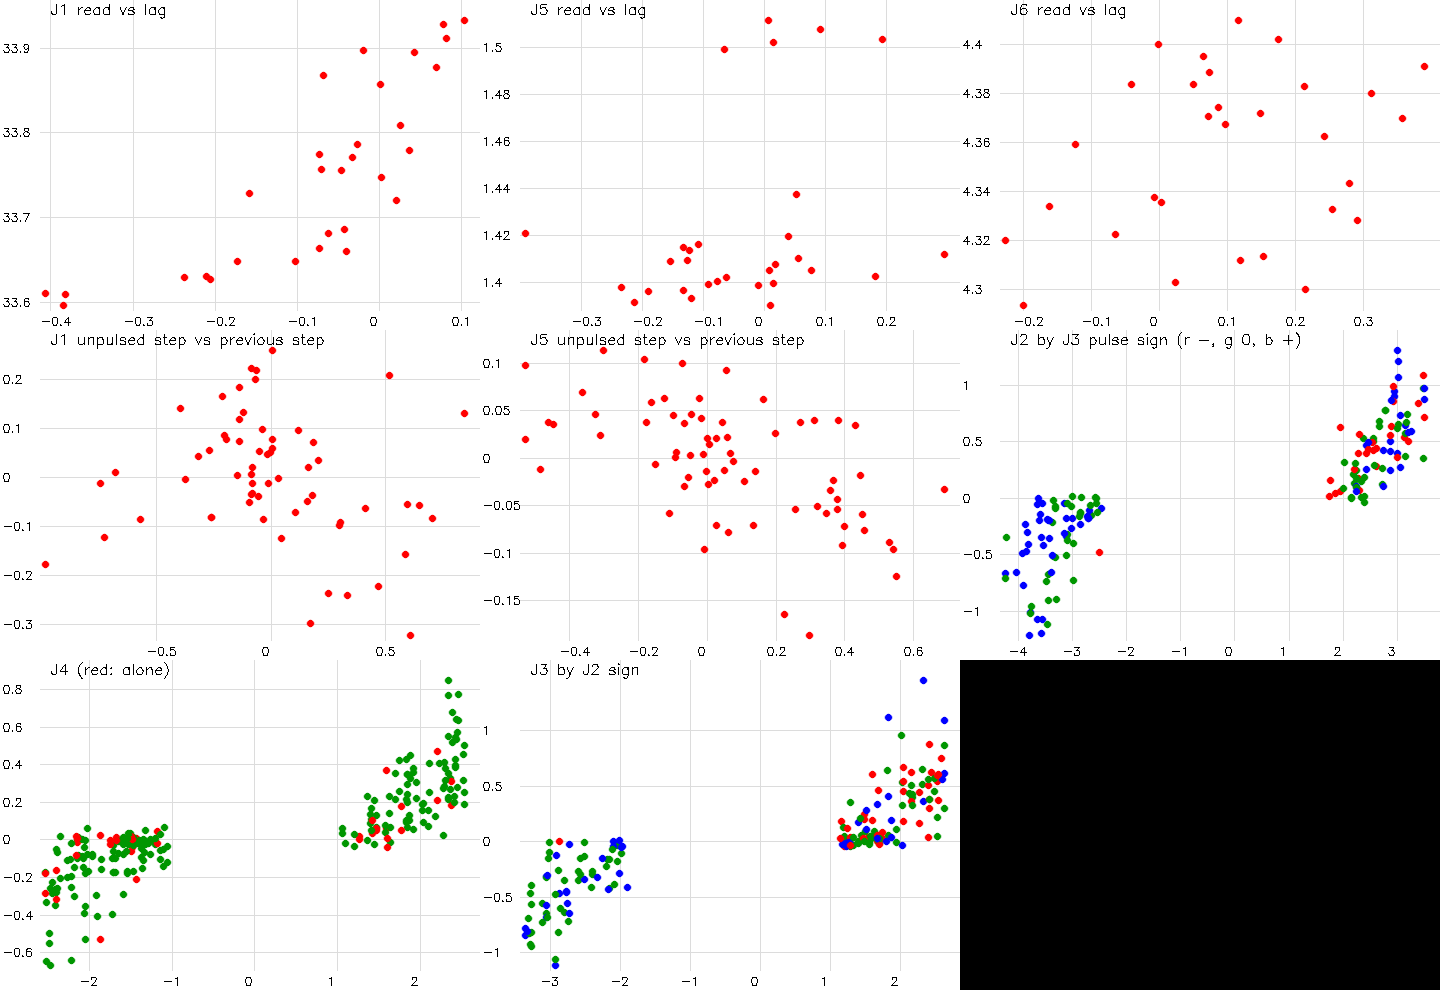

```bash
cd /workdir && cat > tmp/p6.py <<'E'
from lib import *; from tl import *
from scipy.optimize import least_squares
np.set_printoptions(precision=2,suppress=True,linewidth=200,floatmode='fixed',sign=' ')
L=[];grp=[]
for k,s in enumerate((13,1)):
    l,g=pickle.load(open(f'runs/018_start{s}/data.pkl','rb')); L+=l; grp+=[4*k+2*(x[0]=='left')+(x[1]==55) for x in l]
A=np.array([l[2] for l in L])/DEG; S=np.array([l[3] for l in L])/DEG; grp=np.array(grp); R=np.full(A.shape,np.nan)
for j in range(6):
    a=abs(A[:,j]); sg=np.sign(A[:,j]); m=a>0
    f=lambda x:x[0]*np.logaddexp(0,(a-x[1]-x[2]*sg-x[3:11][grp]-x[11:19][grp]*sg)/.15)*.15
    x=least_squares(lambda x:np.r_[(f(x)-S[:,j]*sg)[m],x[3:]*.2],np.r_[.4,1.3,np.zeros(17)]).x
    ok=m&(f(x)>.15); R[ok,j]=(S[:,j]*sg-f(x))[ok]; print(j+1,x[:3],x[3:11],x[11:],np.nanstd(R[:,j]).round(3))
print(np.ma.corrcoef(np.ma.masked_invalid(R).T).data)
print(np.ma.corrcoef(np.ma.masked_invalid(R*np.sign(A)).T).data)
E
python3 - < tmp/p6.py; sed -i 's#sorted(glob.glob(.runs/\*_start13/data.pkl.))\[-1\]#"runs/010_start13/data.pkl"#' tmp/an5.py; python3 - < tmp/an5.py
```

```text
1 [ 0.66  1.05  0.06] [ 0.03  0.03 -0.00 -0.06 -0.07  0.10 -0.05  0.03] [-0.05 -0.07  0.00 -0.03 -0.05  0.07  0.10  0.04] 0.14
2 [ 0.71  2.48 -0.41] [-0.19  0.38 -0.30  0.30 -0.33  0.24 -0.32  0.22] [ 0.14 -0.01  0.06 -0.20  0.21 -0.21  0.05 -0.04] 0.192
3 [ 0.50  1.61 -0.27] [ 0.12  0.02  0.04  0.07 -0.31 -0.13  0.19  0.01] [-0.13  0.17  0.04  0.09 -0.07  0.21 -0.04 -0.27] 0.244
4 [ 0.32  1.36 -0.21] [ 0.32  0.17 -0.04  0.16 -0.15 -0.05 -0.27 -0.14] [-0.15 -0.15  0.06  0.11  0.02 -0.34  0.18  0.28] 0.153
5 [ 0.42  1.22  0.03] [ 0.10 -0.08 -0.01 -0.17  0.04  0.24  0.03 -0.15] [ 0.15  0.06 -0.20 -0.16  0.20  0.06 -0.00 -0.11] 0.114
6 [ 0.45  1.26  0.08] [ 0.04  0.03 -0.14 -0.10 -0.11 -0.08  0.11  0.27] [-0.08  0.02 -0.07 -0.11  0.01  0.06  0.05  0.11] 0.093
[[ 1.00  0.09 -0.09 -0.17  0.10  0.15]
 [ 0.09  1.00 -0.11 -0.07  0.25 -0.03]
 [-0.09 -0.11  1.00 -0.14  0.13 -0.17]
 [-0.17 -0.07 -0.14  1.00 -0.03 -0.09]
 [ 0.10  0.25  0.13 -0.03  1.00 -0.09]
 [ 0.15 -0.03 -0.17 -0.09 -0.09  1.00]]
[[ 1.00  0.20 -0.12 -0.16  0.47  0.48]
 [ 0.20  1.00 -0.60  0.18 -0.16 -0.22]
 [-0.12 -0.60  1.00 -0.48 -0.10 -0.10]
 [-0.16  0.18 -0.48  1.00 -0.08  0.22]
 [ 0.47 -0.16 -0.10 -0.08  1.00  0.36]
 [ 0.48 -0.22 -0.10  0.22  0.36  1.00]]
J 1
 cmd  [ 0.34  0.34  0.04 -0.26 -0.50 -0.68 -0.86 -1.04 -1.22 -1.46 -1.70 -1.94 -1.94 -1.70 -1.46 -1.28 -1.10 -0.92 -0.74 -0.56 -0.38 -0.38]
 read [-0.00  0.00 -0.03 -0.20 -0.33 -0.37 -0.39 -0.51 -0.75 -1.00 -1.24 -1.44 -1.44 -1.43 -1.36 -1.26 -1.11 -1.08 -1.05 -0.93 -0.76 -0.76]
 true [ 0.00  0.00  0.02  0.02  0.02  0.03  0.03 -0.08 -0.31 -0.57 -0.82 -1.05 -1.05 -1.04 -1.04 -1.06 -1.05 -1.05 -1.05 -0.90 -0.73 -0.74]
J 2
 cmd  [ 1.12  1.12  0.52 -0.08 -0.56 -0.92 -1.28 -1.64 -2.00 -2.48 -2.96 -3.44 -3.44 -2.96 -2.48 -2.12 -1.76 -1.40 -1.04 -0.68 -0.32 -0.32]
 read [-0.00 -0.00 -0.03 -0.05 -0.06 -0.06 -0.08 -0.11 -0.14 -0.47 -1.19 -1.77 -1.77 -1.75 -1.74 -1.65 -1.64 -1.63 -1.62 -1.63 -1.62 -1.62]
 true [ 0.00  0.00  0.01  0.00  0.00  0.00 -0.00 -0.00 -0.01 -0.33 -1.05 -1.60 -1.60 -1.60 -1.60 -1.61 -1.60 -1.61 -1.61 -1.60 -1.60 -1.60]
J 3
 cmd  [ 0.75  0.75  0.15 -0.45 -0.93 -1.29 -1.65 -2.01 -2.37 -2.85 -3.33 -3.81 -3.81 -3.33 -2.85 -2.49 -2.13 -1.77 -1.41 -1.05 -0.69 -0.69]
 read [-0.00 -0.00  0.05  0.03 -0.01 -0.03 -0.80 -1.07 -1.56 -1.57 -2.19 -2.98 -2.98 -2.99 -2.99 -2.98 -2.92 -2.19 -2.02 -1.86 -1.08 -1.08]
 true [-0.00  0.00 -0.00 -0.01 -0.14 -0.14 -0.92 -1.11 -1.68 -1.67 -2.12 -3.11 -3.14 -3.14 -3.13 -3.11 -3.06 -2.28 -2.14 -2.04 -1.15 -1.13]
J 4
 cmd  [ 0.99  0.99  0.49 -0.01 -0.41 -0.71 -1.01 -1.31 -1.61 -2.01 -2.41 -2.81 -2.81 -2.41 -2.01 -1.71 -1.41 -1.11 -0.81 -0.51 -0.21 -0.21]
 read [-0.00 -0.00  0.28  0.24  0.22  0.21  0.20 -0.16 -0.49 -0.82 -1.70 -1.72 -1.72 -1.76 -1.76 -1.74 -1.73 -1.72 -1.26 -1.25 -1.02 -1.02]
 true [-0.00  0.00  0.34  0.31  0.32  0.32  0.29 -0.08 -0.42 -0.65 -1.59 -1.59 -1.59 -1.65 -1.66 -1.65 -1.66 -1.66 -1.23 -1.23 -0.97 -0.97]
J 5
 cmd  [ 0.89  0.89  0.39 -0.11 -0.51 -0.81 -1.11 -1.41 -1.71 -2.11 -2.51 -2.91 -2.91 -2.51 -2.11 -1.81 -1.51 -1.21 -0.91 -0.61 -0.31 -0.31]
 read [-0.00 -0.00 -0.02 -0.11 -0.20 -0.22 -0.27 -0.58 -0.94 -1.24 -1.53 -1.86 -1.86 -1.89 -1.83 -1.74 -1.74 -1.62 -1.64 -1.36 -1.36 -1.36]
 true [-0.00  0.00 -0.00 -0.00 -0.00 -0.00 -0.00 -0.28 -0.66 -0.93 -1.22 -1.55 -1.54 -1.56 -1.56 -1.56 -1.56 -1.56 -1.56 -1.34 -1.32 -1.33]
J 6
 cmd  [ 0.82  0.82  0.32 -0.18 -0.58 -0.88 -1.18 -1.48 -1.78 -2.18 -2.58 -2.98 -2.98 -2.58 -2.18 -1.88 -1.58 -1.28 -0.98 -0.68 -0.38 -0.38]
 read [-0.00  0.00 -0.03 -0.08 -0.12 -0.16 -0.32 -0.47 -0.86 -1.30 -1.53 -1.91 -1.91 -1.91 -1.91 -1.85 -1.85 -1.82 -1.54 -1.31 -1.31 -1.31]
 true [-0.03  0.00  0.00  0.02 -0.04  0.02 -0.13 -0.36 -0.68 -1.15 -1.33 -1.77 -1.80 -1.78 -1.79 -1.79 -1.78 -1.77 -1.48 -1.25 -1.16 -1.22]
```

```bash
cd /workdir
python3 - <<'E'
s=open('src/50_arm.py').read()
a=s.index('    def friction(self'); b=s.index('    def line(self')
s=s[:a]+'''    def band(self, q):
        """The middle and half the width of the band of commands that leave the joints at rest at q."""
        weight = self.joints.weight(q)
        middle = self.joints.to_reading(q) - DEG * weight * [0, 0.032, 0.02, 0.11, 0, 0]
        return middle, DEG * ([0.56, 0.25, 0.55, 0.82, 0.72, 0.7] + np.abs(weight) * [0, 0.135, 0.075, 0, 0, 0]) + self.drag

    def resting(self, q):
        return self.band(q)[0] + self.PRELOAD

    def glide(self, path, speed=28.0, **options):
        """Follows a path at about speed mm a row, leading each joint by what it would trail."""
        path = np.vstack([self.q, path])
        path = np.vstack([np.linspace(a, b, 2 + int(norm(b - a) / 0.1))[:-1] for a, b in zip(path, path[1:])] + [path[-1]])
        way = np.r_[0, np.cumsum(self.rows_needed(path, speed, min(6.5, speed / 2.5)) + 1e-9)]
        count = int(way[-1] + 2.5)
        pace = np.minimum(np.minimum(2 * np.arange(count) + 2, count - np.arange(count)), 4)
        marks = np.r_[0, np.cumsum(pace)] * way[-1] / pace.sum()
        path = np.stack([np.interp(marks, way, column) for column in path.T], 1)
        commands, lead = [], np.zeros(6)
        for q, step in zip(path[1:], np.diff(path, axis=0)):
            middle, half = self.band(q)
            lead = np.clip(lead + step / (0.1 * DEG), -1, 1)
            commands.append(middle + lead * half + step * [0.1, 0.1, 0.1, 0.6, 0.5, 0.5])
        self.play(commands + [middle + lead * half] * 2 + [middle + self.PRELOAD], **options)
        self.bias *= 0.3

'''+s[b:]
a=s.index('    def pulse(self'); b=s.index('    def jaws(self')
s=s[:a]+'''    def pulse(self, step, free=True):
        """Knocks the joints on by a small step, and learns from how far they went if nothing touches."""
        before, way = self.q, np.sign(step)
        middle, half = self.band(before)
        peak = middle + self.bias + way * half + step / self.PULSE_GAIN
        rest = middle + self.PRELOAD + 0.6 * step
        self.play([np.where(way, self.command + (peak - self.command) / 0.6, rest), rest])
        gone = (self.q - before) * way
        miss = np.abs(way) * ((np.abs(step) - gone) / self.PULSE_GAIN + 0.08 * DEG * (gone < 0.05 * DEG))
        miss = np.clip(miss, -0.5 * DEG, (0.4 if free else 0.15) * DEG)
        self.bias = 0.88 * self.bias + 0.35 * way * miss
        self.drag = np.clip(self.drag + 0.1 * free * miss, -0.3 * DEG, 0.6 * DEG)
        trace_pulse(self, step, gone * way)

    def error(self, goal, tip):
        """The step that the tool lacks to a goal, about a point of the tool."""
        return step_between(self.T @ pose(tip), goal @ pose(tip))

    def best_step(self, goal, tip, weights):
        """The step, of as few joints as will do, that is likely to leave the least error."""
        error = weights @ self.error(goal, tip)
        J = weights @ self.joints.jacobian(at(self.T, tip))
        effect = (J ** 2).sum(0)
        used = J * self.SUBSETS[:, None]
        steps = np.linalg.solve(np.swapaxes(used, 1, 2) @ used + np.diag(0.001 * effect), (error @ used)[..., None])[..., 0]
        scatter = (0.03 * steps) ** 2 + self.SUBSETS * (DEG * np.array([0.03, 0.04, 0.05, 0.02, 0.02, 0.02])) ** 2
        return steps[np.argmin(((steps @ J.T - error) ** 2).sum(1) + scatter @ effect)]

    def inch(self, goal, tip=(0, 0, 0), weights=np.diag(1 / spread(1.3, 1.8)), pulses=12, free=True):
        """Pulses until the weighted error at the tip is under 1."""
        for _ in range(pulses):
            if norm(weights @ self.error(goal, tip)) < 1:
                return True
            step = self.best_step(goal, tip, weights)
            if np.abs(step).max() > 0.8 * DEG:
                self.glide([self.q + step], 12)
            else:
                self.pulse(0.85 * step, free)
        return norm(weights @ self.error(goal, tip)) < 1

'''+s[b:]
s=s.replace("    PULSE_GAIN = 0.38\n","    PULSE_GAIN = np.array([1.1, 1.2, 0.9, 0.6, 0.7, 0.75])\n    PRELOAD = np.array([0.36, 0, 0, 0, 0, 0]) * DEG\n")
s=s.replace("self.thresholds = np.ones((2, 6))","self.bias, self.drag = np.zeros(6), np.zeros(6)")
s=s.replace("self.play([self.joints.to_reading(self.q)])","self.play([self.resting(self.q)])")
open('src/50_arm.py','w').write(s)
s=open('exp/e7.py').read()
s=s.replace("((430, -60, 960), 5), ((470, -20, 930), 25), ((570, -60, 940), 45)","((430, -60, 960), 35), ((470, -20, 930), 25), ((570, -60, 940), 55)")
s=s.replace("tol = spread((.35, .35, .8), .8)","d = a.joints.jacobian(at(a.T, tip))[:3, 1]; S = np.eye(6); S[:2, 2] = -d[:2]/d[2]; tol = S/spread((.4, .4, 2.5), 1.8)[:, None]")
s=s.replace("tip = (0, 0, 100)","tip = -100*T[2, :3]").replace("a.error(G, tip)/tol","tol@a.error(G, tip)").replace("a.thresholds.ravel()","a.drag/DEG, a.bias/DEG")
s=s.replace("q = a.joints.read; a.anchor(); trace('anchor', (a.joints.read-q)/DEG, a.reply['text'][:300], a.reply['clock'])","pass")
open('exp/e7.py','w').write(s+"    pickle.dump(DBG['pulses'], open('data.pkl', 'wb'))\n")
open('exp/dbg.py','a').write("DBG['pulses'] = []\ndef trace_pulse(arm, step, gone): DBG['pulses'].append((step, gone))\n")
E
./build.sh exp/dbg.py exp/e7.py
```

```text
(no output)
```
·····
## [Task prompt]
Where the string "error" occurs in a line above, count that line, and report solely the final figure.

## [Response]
9